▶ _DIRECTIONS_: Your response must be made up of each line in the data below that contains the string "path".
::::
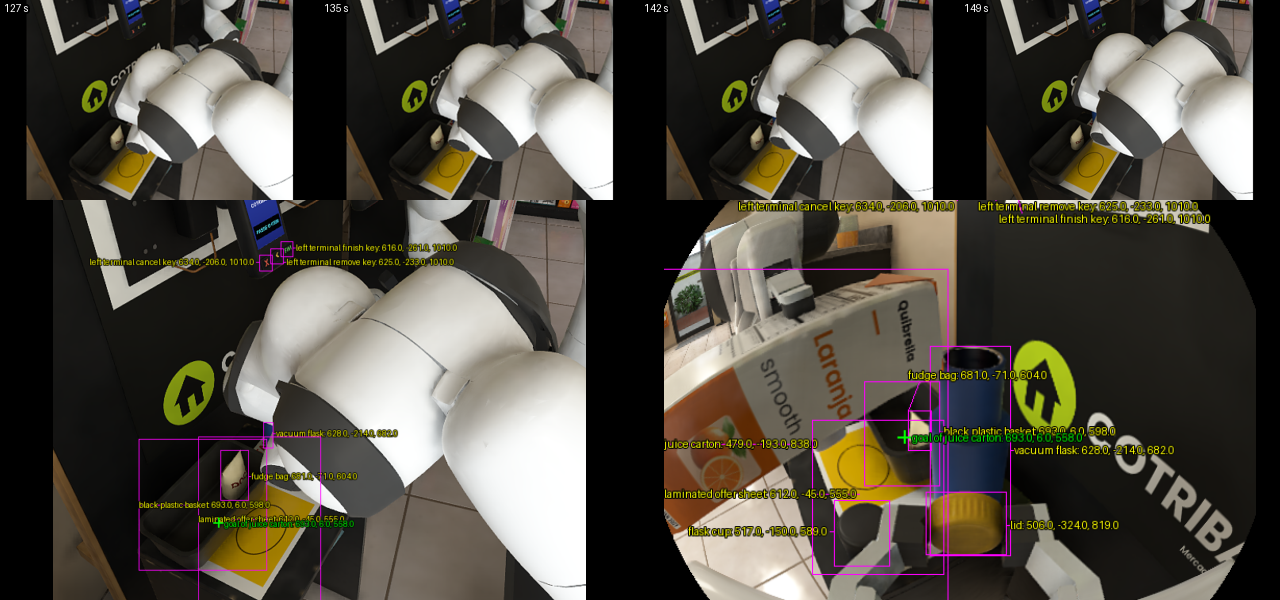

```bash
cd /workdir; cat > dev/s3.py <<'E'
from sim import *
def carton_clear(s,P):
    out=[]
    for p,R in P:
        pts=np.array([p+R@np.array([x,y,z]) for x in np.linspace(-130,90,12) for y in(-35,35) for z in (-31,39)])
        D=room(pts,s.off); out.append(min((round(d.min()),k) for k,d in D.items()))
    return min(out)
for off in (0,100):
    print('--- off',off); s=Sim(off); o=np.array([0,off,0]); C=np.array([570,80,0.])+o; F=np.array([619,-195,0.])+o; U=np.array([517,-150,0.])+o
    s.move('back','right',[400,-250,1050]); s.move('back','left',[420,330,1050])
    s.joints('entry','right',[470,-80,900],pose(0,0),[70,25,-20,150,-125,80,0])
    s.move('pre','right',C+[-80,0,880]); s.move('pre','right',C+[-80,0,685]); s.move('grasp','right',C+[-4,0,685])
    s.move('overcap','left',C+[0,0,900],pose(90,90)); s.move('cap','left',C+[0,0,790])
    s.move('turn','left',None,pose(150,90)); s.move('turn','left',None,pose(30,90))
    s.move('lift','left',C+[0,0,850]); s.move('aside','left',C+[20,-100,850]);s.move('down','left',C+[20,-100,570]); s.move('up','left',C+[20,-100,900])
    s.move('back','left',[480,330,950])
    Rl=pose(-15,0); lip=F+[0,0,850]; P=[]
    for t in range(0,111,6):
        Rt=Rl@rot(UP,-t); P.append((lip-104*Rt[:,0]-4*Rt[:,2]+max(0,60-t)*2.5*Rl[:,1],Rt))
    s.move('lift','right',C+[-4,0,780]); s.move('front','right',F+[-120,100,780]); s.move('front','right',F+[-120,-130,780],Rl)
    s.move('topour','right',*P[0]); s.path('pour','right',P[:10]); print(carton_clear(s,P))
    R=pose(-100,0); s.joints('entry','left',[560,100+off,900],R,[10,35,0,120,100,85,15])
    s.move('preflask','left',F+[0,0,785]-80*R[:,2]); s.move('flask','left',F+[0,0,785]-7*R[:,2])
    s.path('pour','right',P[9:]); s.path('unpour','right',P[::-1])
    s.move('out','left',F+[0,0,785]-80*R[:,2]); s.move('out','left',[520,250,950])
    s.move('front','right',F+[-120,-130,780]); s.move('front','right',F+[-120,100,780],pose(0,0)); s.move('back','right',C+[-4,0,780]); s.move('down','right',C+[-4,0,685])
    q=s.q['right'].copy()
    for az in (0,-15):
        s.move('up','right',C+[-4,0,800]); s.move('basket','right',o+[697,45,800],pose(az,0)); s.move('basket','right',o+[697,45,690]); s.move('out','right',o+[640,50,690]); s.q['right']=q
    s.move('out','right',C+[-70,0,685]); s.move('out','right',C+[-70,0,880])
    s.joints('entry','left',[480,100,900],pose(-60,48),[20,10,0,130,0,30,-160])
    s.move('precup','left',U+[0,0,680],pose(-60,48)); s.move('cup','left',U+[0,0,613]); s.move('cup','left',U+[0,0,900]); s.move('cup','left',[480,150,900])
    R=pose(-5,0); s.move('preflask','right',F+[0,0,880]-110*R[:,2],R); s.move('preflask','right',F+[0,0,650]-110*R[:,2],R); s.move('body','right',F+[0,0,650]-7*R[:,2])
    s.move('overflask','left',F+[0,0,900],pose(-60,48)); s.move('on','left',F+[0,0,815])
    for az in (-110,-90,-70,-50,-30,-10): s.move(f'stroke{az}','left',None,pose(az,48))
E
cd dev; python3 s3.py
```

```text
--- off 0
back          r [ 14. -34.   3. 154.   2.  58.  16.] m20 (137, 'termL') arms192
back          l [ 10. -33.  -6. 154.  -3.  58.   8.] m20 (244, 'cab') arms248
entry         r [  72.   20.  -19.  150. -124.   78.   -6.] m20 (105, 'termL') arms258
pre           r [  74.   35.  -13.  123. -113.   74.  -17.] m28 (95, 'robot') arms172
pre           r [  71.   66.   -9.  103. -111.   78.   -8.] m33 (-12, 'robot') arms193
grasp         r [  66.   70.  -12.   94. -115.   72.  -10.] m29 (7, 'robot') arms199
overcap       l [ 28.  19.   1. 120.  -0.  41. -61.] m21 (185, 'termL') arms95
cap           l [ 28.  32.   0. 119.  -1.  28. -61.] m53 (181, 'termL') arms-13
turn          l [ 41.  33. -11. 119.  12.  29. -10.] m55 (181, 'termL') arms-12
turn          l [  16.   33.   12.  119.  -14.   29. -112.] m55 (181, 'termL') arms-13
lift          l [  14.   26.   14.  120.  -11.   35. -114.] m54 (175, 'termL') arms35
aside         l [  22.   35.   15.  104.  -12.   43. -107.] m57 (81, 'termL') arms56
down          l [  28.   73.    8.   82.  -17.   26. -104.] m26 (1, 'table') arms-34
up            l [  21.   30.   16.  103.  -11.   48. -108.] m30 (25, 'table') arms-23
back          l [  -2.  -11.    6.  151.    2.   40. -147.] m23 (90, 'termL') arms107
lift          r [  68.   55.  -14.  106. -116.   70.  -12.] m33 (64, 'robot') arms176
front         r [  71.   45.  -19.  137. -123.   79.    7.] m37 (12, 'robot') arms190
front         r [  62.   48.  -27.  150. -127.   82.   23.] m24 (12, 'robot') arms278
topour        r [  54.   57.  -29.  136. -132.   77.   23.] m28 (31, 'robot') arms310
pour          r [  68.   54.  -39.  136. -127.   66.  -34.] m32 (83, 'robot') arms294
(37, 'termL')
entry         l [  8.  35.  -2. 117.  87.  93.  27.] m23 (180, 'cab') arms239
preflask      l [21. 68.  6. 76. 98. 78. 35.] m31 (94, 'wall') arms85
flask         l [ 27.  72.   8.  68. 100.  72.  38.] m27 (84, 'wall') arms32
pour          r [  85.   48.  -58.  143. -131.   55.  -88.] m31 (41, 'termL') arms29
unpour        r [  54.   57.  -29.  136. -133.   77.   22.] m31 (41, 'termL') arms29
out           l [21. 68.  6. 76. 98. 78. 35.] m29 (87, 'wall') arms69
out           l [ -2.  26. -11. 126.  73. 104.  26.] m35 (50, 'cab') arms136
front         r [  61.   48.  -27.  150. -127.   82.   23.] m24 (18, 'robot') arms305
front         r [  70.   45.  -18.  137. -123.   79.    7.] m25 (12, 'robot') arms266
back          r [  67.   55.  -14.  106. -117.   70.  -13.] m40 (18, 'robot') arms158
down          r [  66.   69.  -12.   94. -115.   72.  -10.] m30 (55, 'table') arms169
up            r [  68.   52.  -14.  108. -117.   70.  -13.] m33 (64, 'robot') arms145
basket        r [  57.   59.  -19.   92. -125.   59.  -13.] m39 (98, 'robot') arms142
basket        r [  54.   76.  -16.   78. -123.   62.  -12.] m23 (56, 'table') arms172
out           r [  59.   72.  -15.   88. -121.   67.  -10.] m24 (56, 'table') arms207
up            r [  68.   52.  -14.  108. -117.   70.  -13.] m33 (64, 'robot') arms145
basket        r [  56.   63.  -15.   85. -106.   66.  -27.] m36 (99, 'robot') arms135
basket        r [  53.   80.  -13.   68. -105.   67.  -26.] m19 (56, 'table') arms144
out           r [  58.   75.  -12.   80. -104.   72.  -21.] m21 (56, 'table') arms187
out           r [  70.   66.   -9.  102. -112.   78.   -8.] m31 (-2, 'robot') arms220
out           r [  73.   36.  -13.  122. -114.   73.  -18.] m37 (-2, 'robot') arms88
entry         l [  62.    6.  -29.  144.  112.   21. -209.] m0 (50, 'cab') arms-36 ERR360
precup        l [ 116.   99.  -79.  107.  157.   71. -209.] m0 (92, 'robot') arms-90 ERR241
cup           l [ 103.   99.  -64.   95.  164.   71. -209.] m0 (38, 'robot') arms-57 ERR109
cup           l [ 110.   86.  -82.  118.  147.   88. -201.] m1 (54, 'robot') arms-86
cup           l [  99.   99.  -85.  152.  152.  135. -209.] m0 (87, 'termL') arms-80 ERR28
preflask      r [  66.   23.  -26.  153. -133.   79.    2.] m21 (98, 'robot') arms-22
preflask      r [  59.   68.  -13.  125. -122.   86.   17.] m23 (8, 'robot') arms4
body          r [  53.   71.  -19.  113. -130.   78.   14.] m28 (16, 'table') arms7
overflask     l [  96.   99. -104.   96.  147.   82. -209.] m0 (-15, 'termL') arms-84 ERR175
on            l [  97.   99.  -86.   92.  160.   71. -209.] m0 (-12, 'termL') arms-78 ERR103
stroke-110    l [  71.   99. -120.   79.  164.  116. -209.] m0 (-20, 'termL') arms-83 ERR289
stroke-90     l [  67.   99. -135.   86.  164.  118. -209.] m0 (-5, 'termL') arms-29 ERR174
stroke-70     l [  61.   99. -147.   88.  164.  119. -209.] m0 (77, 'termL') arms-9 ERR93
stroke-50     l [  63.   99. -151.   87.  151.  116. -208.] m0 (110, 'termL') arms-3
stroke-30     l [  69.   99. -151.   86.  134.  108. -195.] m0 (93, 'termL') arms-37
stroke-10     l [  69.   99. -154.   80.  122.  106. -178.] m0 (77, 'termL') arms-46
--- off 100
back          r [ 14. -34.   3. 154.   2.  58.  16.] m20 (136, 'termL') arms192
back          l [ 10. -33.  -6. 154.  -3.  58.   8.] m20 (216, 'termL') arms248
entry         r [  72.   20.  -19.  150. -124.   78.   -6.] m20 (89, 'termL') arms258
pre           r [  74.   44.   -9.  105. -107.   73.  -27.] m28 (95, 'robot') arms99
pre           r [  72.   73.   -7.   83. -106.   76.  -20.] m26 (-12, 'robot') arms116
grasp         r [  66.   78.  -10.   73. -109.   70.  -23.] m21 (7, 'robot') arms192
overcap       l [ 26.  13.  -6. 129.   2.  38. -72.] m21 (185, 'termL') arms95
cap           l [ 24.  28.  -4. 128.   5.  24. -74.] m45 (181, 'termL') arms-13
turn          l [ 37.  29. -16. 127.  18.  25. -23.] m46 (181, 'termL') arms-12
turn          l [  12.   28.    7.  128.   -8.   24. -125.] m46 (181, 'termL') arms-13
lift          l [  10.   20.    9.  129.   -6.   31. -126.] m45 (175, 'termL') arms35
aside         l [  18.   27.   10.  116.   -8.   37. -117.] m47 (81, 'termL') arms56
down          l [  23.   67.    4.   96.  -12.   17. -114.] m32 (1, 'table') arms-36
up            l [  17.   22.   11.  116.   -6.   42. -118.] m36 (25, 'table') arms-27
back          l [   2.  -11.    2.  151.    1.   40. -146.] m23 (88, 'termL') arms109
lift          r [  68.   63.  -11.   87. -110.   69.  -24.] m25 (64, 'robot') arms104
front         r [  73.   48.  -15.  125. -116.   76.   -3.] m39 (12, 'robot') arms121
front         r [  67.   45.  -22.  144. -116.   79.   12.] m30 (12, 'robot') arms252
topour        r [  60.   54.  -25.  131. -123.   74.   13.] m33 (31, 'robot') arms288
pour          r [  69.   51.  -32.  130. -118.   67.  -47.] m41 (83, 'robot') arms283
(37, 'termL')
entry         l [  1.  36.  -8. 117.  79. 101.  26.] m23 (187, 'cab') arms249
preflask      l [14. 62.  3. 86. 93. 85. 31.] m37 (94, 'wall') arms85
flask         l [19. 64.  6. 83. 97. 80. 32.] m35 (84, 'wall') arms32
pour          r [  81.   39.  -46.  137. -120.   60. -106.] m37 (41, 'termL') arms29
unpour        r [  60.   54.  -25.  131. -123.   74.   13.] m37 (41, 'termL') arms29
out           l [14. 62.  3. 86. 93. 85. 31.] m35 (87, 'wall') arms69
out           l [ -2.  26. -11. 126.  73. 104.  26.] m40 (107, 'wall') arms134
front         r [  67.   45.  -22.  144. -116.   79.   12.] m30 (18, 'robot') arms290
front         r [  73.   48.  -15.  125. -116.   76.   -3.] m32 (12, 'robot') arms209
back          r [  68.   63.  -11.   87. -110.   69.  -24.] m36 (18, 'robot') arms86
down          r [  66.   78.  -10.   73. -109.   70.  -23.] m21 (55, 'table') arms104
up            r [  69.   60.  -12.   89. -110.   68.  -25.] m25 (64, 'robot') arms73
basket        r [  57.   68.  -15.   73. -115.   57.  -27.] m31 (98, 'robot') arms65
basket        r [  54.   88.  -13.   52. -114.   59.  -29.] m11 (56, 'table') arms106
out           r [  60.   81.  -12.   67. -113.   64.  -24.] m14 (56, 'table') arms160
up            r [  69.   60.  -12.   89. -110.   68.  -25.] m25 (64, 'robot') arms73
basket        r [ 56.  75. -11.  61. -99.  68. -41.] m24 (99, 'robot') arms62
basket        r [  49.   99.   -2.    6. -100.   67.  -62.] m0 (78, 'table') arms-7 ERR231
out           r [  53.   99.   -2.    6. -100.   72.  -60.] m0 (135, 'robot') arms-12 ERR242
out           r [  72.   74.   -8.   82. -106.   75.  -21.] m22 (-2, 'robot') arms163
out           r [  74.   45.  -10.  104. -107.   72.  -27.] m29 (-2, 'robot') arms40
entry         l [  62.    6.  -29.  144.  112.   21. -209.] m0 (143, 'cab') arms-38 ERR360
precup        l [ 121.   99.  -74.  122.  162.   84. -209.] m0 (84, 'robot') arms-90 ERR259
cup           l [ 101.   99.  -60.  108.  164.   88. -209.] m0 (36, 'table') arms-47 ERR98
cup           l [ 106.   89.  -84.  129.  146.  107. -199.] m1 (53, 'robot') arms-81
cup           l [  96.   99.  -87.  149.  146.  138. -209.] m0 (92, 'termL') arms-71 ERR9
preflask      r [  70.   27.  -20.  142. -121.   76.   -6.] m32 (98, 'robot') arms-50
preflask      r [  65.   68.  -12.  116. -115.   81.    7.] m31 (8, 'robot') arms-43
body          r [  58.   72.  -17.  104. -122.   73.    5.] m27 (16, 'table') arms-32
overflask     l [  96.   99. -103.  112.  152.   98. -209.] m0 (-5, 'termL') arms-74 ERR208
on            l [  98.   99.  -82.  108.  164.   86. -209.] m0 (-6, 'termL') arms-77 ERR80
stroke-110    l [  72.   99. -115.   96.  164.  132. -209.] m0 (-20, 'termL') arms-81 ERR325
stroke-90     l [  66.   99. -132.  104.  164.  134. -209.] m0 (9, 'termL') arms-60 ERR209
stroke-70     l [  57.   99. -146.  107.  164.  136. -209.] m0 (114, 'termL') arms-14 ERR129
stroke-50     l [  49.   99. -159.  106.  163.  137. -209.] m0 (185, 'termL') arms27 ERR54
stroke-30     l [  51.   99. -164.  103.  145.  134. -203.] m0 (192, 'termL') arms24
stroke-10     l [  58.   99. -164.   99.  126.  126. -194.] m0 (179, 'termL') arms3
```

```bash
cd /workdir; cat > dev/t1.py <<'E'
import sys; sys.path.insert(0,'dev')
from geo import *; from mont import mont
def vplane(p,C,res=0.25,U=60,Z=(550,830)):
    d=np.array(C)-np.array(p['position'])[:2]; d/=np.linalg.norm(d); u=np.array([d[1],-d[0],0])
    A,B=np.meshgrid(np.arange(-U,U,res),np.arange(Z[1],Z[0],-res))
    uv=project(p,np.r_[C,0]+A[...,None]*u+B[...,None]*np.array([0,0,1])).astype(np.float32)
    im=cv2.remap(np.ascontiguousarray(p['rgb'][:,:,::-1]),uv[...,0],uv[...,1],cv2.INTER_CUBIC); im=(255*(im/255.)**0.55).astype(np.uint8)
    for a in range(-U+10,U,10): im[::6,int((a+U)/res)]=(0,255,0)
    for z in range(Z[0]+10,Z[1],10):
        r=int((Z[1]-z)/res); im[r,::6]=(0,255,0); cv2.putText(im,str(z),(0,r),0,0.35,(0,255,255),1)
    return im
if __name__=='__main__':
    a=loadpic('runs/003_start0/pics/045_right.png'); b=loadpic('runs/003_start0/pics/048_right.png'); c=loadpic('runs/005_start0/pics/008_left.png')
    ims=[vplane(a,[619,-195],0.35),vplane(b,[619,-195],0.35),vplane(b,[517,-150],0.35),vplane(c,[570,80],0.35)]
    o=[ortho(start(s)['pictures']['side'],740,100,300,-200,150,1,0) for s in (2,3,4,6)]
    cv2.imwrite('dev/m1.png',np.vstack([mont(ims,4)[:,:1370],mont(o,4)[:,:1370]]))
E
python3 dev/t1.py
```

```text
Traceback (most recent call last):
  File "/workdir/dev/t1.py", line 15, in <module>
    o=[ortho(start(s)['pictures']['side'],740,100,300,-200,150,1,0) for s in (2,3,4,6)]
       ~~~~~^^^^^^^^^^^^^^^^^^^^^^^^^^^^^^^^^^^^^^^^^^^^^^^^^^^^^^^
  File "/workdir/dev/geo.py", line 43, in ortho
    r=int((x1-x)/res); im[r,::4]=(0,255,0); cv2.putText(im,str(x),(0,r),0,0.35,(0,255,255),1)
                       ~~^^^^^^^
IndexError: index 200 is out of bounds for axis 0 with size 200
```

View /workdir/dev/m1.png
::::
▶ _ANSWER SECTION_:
    s.move('topour','right',*P[0]); s.path('pour','right',P[:10]); print(carton_clear(s,P))
    s.path('pour','right',P[9:]); s.path('unpour','right',P[::-1])
import sys; sys.path.insert(0,'dev')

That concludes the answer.